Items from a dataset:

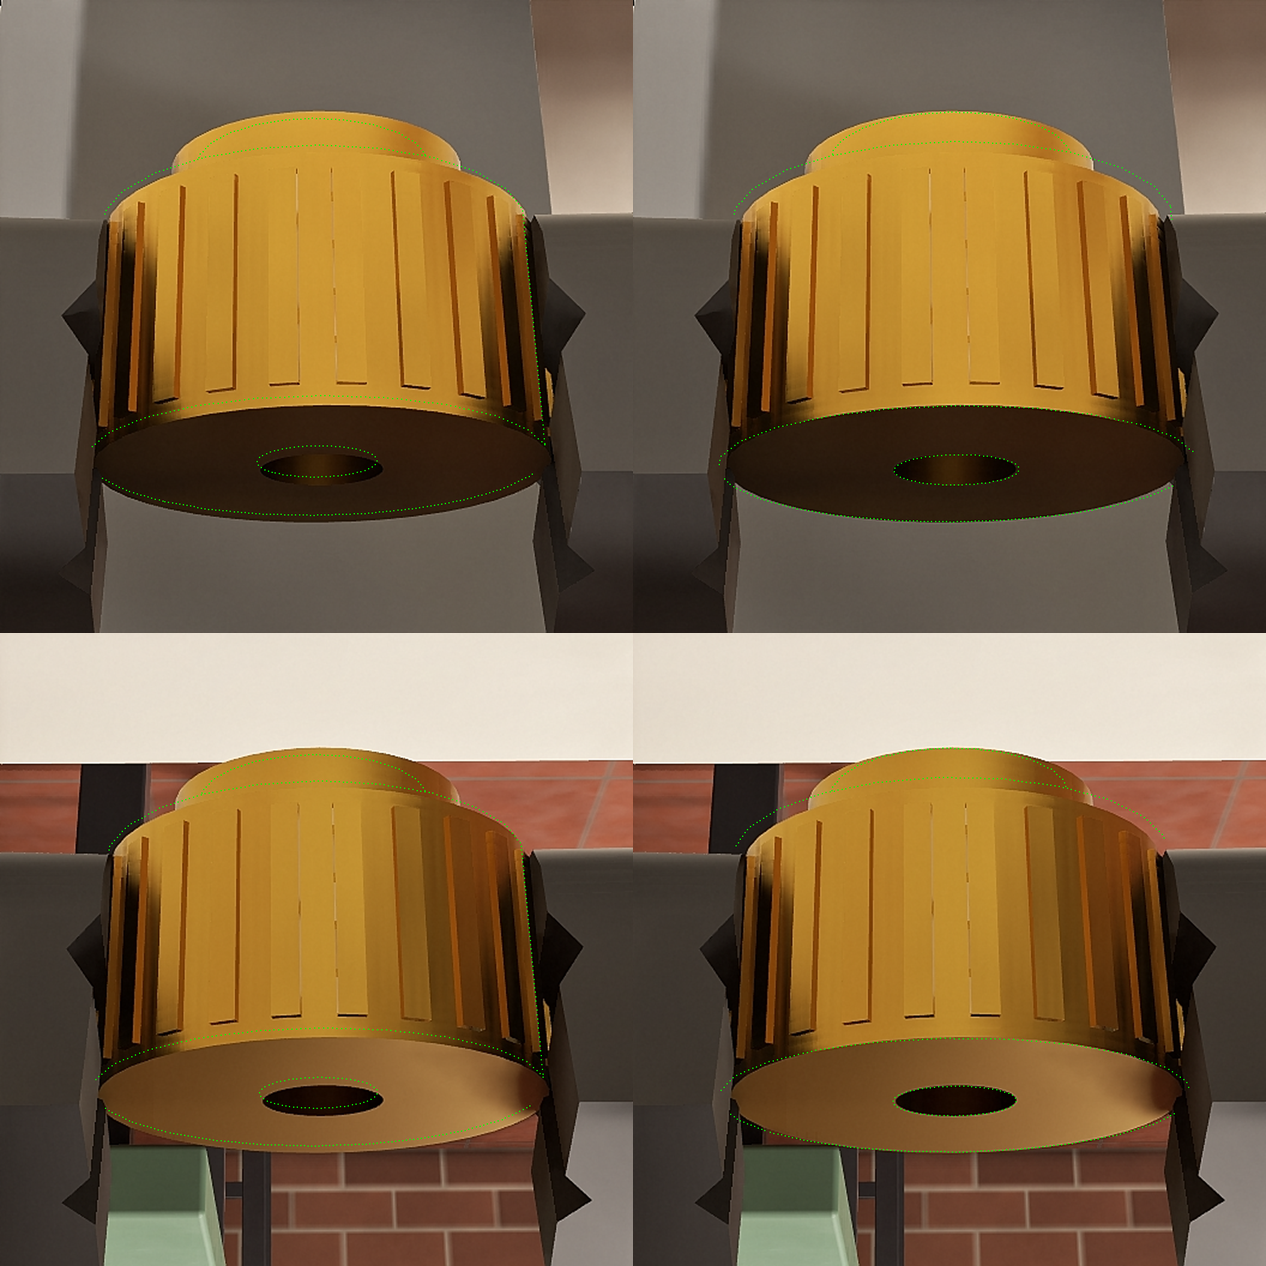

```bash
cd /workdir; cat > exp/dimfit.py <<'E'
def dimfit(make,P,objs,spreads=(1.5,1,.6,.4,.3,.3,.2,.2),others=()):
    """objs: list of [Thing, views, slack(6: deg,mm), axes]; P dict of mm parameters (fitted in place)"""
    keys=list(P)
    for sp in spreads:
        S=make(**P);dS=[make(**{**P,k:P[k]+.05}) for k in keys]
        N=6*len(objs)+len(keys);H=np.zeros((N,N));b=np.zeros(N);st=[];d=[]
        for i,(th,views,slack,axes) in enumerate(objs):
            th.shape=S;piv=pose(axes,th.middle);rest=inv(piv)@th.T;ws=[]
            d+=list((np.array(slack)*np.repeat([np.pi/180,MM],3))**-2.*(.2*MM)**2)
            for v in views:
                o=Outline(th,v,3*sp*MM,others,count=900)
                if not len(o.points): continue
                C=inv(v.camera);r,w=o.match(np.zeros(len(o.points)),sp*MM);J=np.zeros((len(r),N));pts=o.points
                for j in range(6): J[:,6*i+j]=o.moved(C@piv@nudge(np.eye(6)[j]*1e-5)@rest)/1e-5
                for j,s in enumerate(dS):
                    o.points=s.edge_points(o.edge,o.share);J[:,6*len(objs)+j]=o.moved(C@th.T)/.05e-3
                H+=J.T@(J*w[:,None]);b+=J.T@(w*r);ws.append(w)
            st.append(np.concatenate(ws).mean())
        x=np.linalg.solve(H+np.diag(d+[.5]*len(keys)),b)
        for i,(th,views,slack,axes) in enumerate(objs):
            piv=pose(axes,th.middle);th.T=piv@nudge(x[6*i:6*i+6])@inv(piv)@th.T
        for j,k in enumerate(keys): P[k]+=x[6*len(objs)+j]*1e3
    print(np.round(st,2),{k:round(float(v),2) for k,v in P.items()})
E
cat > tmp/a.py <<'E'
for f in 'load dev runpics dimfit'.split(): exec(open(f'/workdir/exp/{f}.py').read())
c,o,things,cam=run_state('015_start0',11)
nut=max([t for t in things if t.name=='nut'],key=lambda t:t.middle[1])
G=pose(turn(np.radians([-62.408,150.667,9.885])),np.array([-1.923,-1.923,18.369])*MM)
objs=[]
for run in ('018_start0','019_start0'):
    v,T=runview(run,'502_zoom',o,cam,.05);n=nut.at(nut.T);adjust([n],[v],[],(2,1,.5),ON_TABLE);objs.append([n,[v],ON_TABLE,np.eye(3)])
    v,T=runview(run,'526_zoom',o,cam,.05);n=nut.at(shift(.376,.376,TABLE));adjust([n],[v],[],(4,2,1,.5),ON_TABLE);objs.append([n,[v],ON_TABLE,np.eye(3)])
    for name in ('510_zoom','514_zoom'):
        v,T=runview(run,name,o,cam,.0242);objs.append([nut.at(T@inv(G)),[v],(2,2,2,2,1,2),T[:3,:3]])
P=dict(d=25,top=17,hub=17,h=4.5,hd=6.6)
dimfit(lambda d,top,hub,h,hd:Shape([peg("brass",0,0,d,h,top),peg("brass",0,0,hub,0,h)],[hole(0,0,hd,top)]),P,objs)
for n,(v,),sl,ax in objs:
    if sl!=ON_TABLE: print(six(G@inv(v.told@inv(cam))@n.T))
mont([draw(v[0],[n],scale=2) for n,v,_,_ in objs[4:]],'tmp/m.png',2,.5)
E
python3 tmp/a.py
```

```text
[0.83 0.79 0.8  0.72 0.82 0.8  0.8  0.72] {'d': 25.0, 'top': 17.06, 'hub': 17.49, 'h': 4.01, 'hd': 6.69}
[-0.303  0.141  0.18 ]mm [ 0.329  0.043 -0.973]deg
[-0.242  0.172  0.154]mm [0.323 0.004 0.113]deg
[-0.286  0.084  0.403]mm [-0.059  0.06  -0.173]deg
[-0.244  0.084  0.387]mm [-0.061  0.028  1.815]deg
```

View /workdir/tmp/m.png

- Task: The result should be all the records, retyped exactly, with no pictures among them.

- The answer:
```bash
cd /workdir; cat > exp/dimfit.py <<'E'
def dimfit(make,P,objs,spreads=(1.5,1,.6,.4,.3,.3,.2,.2),others=()):
    """objs: list of [Thing, views, slack(6: deg,mm), axes]; P dict of mm parameters (fitted in place)"""
    keys=list(P)
    for sp in spreads:
        S=make(**P);dS=[make(**{**P,k:P[k]+.05}) for k in keys]
        N=6*len(objs)+len(keys);H=np.zeros((N,N));b=np.zeros(N);st=[];d=[]
        for i,(th,views,slack,axes) in enumerate(objs):
            th.shape=S;piv=pose(axes,th.middle);rest=inv(piv)@th.T;ws=[]
            d+=list((np.array(slack)*np.repeat([np.pi/180,MM],3))**-2.*(.2*MM)**2)
            for v in views:
                o=Outline(th,v,3*sp*MM,others,count=900)
                if not len(o.points): continue
                C=inv(v.camera);r,w=o.match(np.zeros(len(o.points)),sp*MM);J=np.zeros((len(r),N));pts=o.points
                for j in range(6): J[:,6*i+j]=o.moved(C@piv@nudge(np.eye(6)[j]*1e-5)@rest)/1e-5
                for j,s in enumerate(dS):
                    o.points=s.edge_points(o.edge,o.share);J[:,6*len(objs)+j]=o.moved(C@th.T)/.05e-3
                H+=J.T@(J*w[:,None]);b+=J.T@(w*r);ws.append(w)
            st.append(np.concatenate(ws).mean())
        x=np.linalg.solve(H+np.diag(d+[.5]*len(keys)),b)
        for i,(th,views,slack,axes) in enumerate(objs):
            piv=pose(axes,th.middle);th.T=piv@nudge(x[6*i:6*i+6])@inv(piv)@th.T
        for j,k in enumerate(keys): P[k]+=x[6*len(objs)+j]*1e3
    print(np.round(st,2),{k:round(float(v),2) for k,v in P.items()})
E
cat > tmp/a.py <<'E'
for f in 'load dev runpics dimfit'.split(): exec(open(f'/workdir/exp/{f}.py').read())
c,o,things,cam=run_state('015_start0',11)
nut=max([t for t in things if t.name=='nut'],key=lambda t:t.middle[1])
G=pose(turn(np.radians([-62.408,150.667,9.885])),np.array([-1.923,-1.923,18.369])*MM)
objs=[]
for run in ('018_start0','019_start0'):
    v,T=runview(run,'502_zoom',o,cam,.05);n=nut.at(nut.T);adjust([n],[v],[],(2,1,.5),ON_TABLE);objs.append([n,[v],ON_TABLE,np.eye(3)])
    v,T=runview(run,'526_zoom',o,cam,.05);n=nut.at(shift(.376,.376,TABLE));adjust([n],[v],[],(4,2,1,.5),ON_TABLE);objs.append([n,[v],ON_TABLE,np.eye(3)])
    for name in ('510_zoom','514_zoom'):
        v,T=runview(run,name,o,cam,.0242);objs.append([nut.at(T@inv(G)),[v],(2,2,2,2,1,2),T[:3,:3]])
P=dict(d=25,top=17,hub=17,h=4.5,hd=6.6)
dimfit(lambda d,top,hub,h,hd:Shape([peg("brass",0,0,d,h,top),peg("brass",0,0,hub,0,h)],[hole(0,0,hd,top)]),P,objs)
for n,(v,),sl,ax in objs:
    if sl!=ON_TABLE: print(six(G@inv(v.told@inv(cam))@n.T))
mont([draw(v[0],[n],scale=2) for n,v,_,_ in objs[4:]],'tmp/m.png',2,.5)
E
python3 tmp/a.py
```

```text
[0.83 0.79 0.8  0.72 0.82 0.8  0.8  0.72] {'d': 25.0, 'top': 17.06, 'hub': 17.49, 'h': 4.01, 'hd': 6.69}
[-0.303  0.141  0.18 ]mm [ 0.329  0.043 -0.973]deg
[-0.242  0.172  0.154]mm [0.323 0.004 0.113]deg
[-0.286  0.084  0.403]mm [-0.059  0.06  -0.173]deg
[-0.244  0.084  0.387]mm [-0.061  0.028  1.815]deg
```

View /workdir/tmp/m.png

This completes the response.